ER: So, I loved this. This was SO MUCH BETTER than a brutal 20 minute empty arena "regular" wrestling match. That would have been abysmal. Over the last decade the only way to get something interesting out of Undertaker has been by having him take a beating against a larger than life figure. You had him getting dumped on his head by Goldberg last year in an extremely fun old man scrap, and several years ago we got the all time great Hell in a Cell match against Brock (which is our #3 match of 2015, and was #1 for a bit). Those matches saw Taker against two larger than life men and felt like genuine dream matches with high ceilings. A 55 year old Taker against Styles didn't feel like a match with a similar high ceiling for me, and since nobody was telling us what a Boneyard Match was I was left to my nightmare visions of the Sting/Vampiro Graveyard Match.

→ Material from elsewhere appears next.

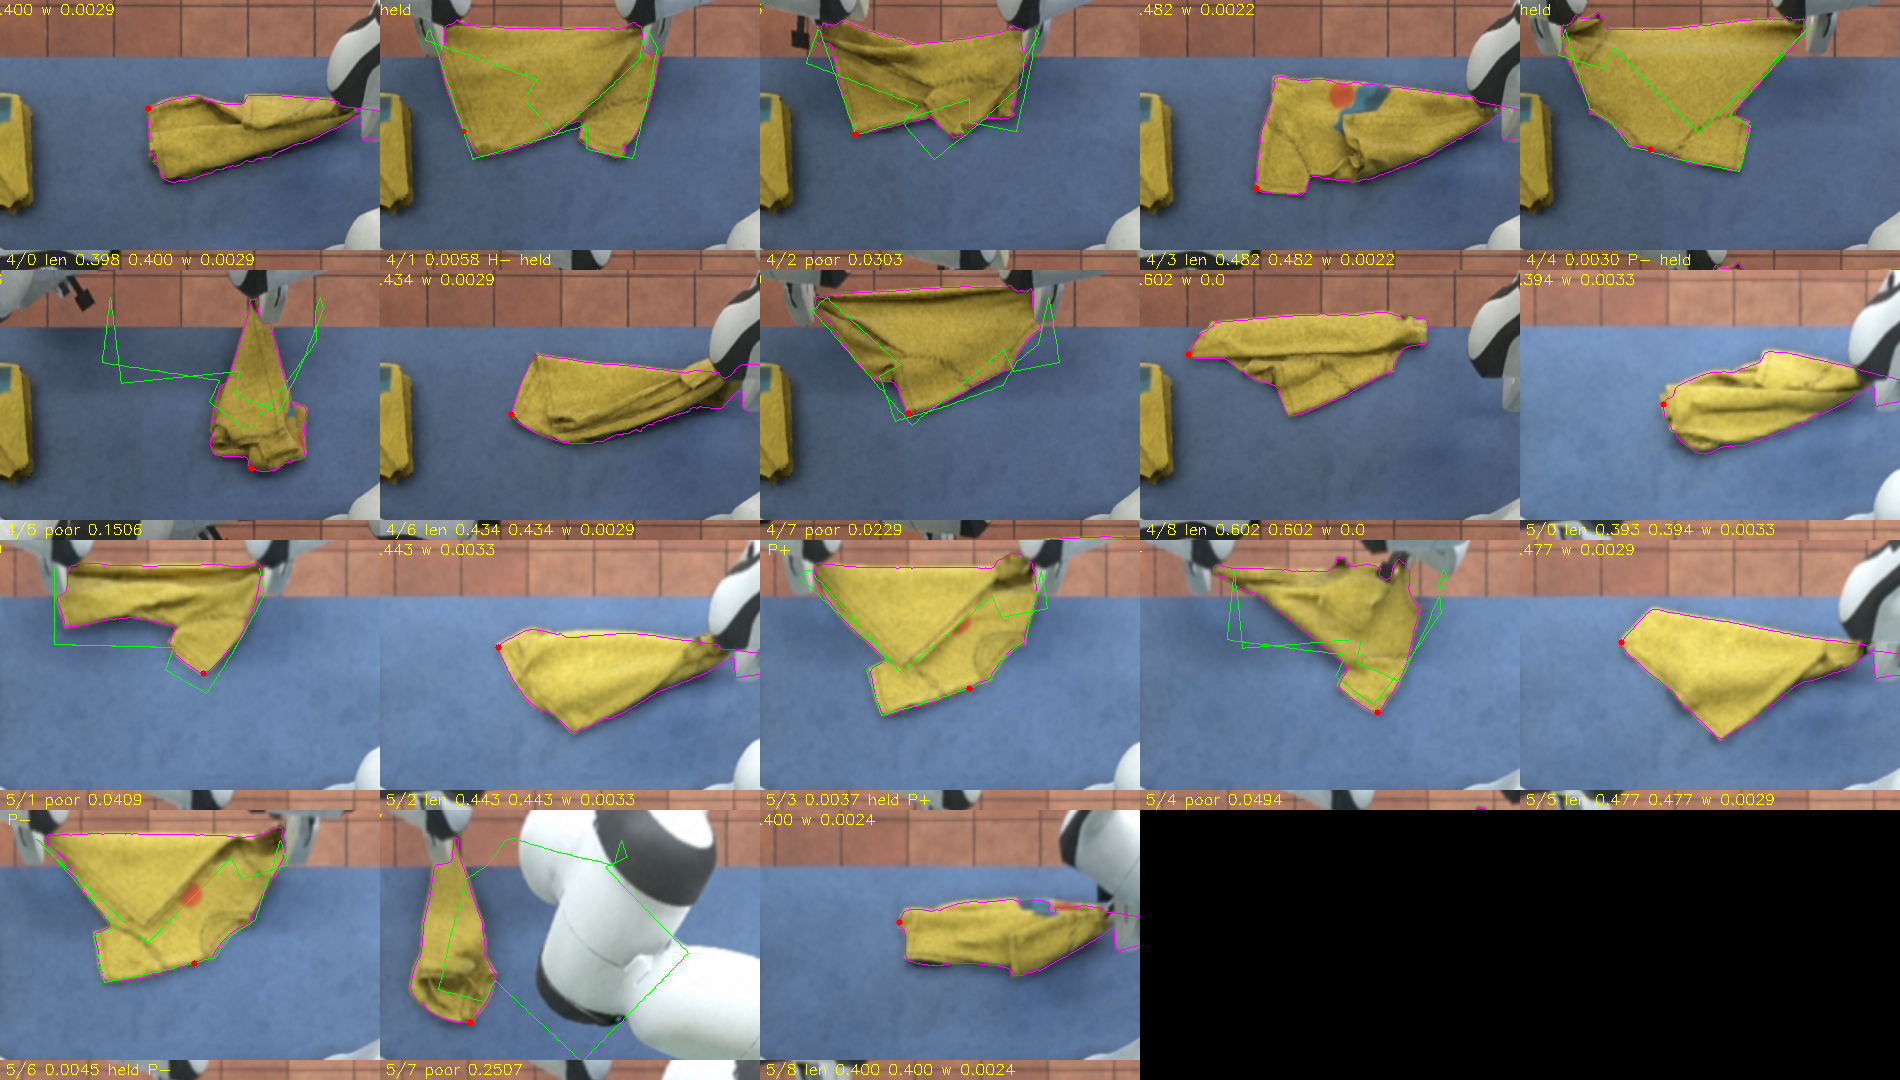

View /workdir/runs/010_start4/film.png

But this felt better than the TNA Broken Hardys stuff, and it felt better than the similar stuff that Lucha Underground did. This was much more like a late VHS era straight to video release, like you went to the video store and found a 1999 Lance Henriksen supernatural biker action movie that you didn't know existed. Or like when you found out that there was a third Prophecy movie in 2000 and not only still had Christopher Walken but also Brad Dourif. The match could have benefitted from a character actor cameo (Mark Boone Junior feels like a guy who could have been affordable, just have him ride in with Taker and then toss him a pistol or something later). It used sound FX far better than Lucha Underground (which seemingly only had one SLAP effect and one bone crunching effect. It also looked like, even with the added FX, that Taker wasn't risking it and laying in big right hands to AJ. Taker kept relying on that right hand and I loved when eventually he was surrounded by druid goons, he just kept turning and punching guys with that hand. No blade attacks, no weapons, just a right hand. This had the cool outdoor bumps that other similarly filmed spectacles have had, and the actual brawling between Taker and AJ had more in common with the Regal/Finlay Parking Lot Brawl than with the awful Graveyard Match or even the Hardy Boys stuff. The twists were all fun, the spills into open graves looked good, and you KNEW there was going to be a tombstone with AJ Styles' name on it. AJ fell all over this graveyard and haunted barn, tossed onto old wood and crashing through fences. I thought all of those effects looked good, like the druids breaking through the barn (which had the proper horror lighting) or the two of them breaking through a fence. I mentioned Lance Henriksen earlier and some of these overhead shots looked like the land where Pumpkinhead was filmed, and it was lit the same way as the final showdown with Pumpkinhead. And yet this did not set unreasonable Pumpkinhead hopes, because everything they had done had been cool in its own way. Within their own canon I think this came off even better than something like the crazy street fight violence of the Hollywood Backlot Brawl, and instead of Piper breaking his hand on Goldust's face we got Taker cutting his arm on a window and AJ yelling about a broken finger. This whole thing was a ton of fun and again, SO MUCH BETTER than any "normal" match we could have had between them.


So I thought this show was great. The matches I absolutely did not care about (Rollins/Owens and Styles/Taker) WAY overdelivered, and you also had Gulak/Cesaro and Bryan/Zayn (added to our 2020 Ongoing MOTY List) that came off impressively violent and cool. This whole thing was more than enjoyable, it kept me entertained the whole way through, and these days it doesn't always take much to make me lose my concentration. I'll come back tomorrow to do the 2nd half, although it has some BIG damn shoes to fill.